モンゴル Mongolia

東アジアの内陸国モンゴルから発行された蝶切手です。1963年と蝶切手の歴史の中では比較的早い時期の発行です。図鑑的に蝶を描いたオーソドックスな仕上がりになっています。選ばれている蝶はモンゴルに生息する各科の代表的な種であり、背景にはしっかりと食草が描かれています。
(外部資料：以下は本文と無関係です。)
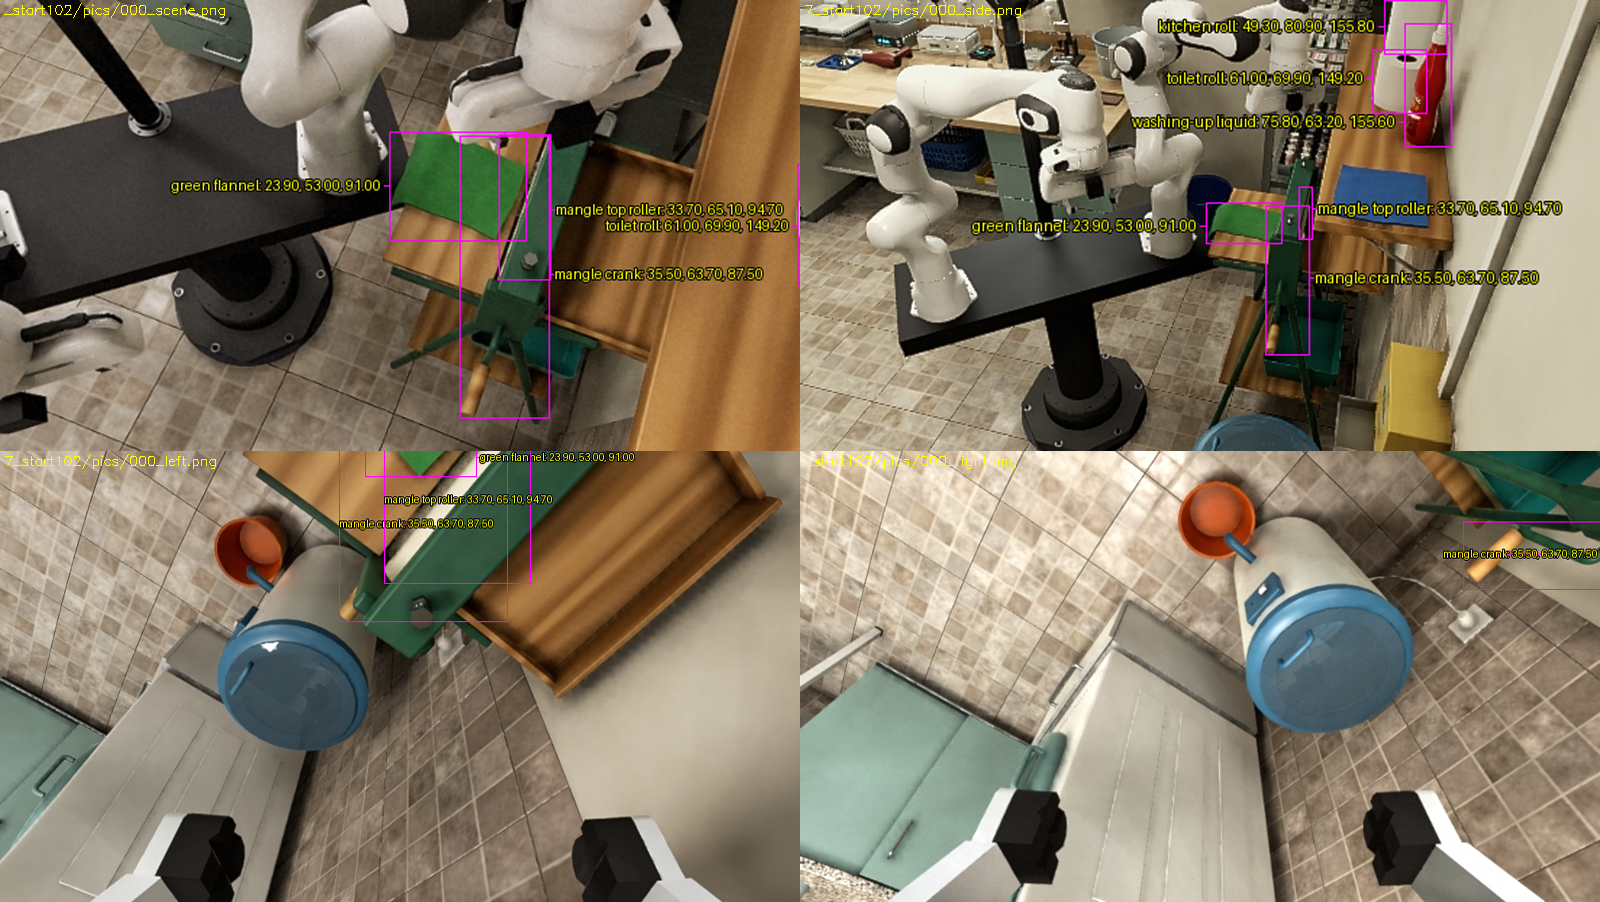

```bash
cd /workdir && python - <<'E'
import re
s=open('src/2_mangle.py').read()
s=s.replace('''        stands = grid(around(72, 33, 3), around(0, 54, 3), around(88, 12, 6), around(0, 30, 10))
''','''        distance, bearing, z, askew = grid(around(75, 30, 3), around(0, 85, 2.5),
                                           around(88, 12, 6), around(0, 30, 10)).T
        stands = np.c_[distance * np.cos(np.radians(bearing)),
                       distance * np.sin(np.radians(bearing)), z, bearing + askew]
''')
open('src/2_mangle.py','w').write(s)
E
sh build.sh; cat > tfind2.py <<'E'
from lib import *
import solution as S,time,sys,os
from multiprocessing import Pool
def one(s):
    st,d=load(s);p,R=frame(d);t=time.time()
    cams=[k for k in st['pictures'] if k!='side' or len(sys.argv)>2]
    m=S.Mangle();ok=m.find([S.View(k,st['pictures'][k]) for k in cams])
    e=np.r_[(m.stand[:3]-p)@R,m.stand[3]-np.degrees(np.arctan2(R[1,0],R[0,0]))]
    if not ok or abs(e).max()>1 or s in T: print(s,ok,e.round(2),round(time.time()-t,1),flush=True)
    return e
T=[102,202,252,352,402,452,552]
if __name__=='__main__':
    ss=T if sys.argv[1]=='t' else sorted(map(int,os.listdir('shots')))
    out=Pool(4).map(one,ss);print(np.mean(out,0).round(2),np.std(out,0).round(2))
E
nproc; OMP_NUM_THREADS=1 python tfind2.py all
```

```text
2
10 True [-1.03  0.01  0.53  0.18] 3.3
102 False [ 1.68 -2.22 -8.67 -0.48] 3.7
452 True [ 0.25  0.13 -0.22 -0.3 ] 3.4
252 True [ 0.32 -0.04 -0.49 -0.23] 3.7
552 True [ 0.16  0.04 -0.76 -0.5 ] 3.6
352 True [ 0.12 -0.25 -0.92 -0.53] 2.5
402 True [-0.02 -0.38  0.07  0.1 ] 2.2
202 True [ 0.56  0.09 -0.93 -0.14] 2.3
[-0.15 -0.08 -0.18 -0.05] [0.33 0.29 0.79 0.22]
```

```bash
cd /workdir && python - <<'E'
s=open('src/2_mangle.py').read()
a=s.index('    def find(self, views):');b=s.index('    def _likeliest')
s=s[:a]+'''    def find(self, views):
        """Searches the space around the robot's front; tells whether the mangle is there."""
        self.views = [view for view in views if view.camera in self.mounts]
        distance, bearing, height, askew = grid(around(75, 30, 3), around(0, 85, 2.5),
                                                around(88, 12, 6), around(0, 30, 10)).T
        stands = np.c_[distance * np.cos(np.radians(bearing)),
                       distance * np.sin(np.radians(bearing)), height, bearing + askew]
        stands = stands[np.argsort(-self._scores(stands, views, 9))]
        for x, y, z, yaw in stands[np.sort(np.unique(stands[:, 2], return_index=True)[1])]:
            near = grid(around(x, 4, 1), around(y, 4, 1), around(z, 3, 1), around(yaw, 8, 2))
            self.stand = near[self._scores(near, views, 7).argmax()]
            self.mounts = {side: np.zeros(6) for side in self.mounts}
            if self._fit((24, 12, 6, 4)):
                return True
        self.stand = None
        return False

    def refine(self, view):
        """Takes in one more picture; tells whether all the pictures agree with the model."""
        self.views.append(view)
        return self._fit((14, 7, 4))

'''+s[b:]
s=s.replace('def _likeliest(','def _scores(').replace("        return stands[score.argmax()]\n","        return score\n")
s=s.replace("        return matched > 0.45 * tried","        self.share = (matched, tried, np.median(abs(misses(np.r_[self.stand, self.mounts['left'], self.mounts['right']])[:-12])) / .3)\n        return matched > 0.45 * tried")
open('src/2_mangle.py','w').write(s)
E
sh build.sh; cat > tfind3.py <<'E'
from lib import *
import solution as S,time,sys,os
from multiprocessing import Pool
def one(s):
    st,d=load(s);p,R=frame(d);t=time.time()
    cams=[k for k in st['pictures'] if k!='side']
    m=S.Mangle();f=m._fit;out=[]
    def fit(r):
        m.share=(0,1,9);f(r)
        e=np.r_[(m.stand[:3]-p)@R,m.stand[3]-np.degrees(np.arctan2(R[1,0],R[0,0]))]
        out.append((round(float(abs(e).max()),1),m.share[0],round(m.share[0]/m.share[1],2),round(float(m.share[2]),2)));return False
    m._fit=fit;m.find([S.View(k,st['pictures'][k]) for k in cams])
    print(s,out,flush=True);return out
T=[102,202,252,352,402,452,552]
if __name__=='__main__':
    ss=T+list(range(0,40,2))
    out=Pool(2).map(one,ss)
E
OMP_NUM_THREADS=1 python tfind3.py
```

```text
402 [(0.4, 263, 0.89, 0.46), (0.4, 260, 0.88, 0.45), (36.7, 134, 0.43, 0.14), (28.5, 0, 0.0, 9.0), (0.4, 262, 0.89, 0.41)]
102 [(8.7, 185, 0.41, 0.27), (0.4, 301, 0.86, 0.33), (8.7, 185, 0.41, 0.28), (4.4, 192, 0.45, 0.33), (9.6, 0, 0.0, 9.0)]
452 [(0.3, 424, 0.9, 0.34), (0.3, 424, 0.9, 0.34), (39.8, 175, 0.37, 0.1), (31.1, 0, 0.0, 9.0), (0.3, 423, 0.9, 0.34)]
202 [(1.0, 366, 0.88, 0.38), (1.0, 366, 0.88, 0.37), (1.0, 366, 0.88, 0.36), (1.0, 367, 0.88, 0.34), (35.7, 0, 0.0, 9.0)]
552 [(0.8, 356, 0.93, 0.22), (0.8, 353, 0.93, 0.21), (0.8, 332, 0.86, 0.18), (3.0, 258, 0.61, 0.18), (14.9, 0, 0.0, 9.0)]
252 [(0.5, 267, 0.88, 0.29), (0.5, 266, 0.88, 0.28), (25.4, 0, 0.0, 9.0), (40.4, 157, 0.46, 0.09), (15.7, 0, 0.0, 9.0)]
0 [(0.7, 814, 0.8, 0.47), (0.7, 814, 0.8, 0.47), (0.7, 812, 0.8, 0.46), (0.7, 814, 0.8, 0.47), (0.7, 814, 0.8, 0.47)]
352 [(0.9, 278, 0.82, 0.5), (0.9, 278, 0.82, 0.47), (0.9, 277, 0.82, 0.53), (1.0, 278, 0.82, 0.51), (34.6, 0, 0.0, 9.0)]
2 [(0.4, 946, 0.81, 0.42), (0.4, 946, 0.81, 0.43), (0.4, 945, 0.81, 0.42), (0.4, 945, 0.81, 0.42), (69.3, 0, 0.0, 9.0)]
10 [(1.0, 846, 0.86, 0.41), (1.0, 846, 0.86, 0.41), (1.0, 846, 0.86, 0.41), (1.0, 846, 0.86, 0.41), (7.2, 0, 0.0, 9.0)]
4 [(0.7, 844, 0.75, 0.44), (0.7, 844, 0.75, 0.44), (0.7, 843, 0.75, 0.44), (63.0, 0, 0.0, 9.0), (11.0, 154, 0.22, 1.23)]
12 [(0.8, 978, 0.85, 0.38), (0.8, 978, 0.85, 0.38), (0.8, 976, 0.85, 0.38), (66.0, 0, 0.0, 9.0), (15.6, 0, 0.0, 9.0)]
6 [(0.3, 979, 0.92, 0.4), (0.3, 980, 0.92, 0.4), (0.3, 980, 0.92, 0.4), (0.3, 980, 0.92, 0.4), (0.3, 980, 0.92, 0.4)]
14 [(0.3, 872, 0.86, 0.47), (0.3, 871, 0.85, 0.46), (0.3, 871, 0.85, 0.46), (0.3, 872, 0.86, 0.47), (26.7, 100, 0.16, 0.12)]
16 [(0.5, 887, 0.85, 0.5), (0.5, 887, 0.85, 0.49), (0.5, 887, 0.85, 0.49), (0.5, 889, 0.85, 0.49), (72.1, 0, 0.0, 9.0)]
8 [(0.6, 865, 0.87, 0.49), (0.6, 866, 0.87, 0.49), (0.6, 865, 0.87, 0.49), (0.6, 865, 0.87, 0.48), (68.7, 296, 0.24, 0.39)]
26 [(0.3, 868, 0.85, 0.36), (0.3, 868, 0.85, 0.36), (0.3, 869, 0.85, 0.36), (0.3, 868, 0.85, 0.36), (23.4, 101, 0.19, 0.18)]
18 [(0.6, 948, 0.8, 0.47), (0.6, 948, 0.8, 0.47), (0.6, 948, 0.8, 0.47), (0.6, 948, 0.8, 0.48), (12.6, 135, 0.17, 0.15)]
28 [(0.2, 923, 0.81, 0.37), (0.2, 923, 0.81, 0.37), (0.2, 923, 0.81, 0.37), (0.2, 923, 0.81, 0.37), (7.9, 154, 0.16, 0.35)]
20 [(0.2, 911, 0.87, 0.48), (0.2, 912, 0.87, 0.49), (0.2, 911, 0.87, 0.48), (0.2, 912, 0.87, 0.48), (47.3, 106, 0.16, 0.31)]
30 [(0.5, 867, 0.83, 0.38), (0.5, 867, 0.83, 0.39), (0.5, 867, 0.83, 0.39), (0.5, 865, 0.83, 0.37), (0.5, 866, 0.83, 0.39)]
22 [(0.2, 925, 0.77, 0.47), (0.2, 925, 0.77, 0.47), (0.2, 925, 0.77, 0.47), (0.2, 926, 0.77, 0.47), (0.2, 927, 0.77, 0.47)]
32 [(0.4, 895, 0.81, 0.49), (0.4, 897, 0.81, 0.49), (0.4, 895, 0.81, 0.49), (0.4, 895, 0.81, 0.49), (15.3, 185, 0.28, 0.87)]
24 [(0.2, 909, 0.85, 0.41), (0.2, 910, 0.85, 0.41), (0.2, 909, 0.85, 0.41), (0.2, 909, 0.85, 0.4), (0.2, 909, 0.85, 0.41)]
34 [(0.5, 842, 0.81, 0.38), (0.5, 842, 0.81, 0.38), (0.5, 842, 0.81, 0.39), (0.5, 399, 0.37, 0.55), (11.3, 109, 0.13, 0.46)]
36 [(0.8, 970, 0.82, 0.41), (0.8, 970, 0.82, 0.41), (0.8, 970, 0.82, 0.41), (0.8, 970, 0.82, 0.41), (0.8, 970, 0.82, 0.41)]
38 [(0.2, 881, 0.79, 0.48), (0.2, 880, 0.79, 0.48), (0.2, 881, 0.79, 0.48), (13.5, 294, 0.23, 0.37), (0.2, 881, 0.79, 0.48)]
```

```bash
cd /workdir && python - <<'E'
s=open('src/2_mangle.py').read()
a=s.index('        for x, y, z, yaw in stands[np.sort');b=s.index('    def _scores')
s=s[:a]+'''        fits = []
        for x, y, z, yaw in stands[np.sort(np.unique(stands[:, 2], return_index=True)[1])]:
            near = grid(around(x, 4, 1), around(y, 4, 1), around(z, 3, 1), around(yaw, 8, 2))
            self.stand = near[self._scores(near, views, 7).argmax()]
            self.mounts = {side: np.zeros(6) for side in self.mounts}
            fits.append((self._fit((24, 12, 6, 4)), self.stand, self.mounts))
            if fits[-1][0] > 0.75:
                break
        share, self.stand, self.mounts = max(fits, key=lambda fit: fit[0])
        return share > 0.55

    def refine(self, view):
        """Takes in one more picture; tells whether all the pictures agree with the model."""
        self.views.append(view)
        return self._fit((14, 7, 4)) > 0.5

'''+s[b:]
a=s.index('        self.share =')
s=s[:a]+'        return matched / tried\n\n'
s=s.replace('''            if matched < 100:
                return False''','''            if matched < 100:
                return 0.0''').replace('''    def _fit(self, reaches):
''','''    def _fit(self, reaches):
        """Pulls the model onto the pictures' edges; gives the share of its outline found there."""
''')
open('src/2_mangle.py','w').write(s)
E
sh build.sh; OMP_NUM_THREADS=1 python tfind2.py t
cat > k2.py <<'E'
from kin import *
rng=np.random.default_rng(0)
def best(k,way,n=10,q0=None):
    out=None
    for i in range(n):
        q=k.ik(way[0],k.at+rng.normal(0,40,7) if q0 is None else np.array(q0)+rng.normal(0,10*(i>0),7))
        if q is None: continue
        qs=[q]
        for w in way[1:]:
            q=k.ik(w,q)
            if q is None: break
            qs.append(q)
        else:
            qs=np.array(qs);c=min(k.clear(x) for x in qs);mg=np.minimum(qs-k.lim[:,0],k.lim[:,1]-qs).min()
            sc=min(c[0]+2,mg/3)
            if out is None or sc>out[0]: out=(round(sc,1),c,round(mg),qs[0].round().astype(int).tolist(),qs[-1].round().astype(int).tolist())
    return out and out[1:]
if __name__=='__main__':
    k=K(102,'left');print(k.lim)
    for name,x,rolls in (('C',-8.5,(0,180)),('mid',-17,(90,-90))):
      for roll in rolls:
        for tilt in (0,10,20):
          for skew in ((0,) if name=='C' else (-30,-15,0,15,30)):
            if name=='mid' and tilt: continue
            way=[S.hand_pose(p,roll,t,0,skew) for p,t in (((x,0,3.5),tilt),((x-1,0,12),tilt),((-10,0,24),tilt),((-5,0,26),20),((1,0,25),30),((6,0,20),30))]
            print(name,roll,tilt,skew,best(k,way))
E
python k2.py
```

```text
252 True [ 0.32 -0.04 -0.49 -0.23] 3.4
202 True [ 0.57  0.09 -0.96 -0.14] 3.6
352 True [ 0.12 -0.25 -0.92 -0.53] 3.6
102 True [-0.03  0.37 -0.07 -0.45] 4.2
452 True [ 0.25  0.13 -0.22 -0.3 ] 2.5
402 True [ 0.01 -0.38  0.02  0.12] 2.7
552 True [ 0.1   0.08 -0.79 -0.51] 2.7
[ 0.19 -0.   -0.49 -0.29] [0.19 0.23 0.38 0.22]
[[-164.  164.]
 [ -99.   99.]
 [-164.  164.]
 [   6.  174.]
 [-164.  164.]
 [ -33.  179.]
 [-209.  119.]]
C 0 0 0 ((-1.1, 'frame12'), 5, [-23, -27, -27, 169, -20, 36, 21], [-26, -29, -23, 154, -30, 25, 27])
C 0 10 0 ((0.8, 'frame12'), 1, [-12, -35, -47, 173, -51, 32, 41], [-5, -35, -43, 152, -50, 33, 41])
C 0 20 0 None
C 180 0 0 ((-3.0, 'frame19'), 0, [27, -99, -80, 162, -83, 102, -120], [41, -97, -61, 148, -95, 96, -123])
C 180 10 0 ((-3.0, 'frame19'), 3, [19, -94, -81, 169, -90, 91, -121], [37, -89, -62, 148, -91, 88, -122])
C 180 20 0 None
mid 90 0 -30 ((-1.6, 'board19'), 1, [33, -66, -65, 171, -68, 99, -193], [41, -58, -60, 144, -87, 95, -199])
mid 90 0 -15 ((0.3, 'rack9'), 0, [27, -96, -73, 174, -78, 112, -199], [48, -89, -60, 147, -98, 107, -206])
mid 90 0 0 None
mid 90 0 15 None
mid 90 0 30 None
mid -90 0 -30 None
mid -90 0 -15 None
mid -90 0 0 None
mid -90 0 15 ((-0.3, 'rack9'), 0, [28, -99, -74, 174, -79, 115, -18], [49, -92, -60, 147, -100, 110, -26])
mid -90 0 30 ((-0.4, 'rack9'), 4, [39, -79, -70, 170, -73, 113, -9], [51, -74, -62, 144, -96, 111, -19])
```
キアゲハ、クジャクチョウ、アポロウスバシロチョウ、ヤマキチョウ、コヒオドシなどヨーロッパ大陸からアジア北部に広く分布する、いわゆる動物地理学でいう旧北区の代表的な蝶ばかりです。地味ではありますがしっかりした内容のシリーズで私の好きな蝶切手の一つです。


1963.11.7 蝶切手

クジャクチョウ
Inachis io
(タテハチョウ科)
ヤマキチョウ
Gonepteryx rhamni
(シロチョウ科)

コヒオドシ
Aglais urticae
(タテハチョウ科)
アポロウスバシロチョウ
Parnassius apollo ♀
(アゲハチョウ科)
キアゲハ
Papilio machaon
(アゲハチョウ科)

シロスジシジミ
Agrodiaetus damon ♂
(シジミチョウ科)
オオイチモンジ
Limenitis populi ♂
(タテハチョウ科)


1974年には8種の蝶と蛾を描く切手が発行されました。蝶は1963年のシリーズにも描かれた最低額面のオオイチモンジ1種だけで、残りはすべて蛾を描いています。モンゴルには蝶があまりいないのかと思ってしまいますが、なぜ、蝶が1種だけなのか、どうしていっそのこと全部蛾にしなかったのか、企画の意図がよく分かりません。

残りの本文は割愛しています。